Abstract
A laboratory apparatus containing many novel features has been constructed for the study of the mass transfer rate from single oscillating drops ascending through water, where the overall transfer rate is controlled by diffusional resistance of solute in both phases. The transfer rate of acetone from toluene or n-heptane droplets to a saturated aqueous phase during counter-current operation was determined by the Messingeriodoform method (193).
Photographic techniques were developed to record the frequency of
droplet oscillation, area change, amplitude and vertical velocities with high speed cine photography.
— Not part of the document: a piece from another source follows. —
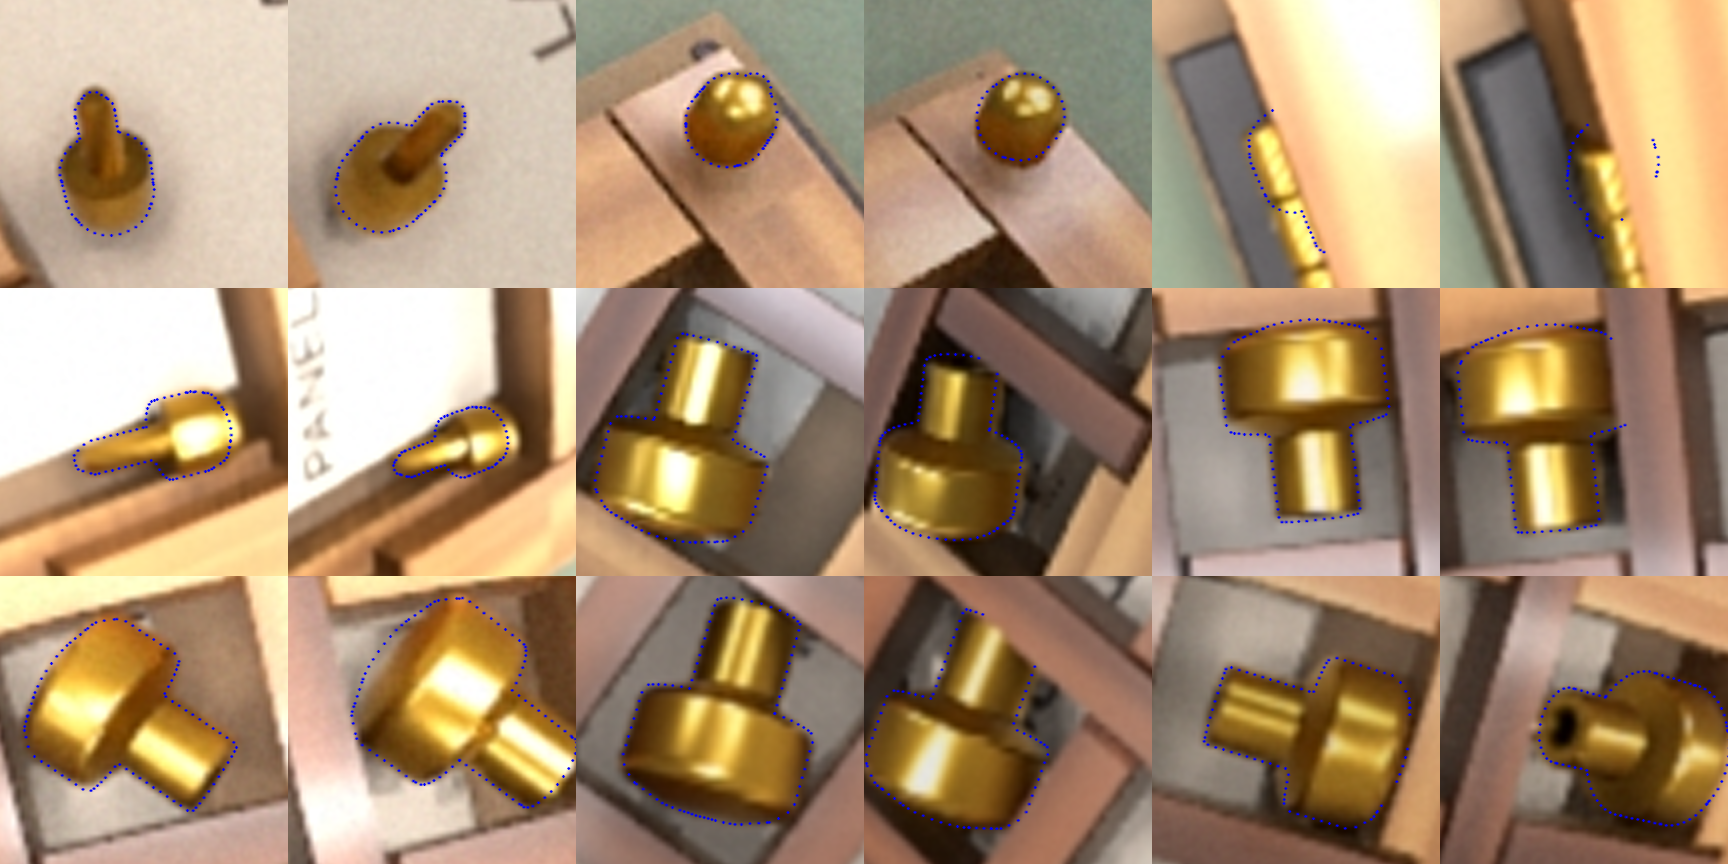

High concentrations of acetone were employed in the dispersed phase,
i.e. up to 25% w/w because acetone has widely different effects on physical properties of the systems. This enabled an extensive examination to be made of different parameters on the mass transfer rate, frequency and amplitude of oscillation.
A number of computer programms have been written to evaluate the
actual instantaneous area of the droplet, its frequency and amplitude of oscillation and the mass transfer coefficients. Also the established
methods for oscillating droplets, variance, mean and the general trend of the above parameters were calculated. In addition, empirical correlations were developed for the amplitude and the mass transfer coefficient.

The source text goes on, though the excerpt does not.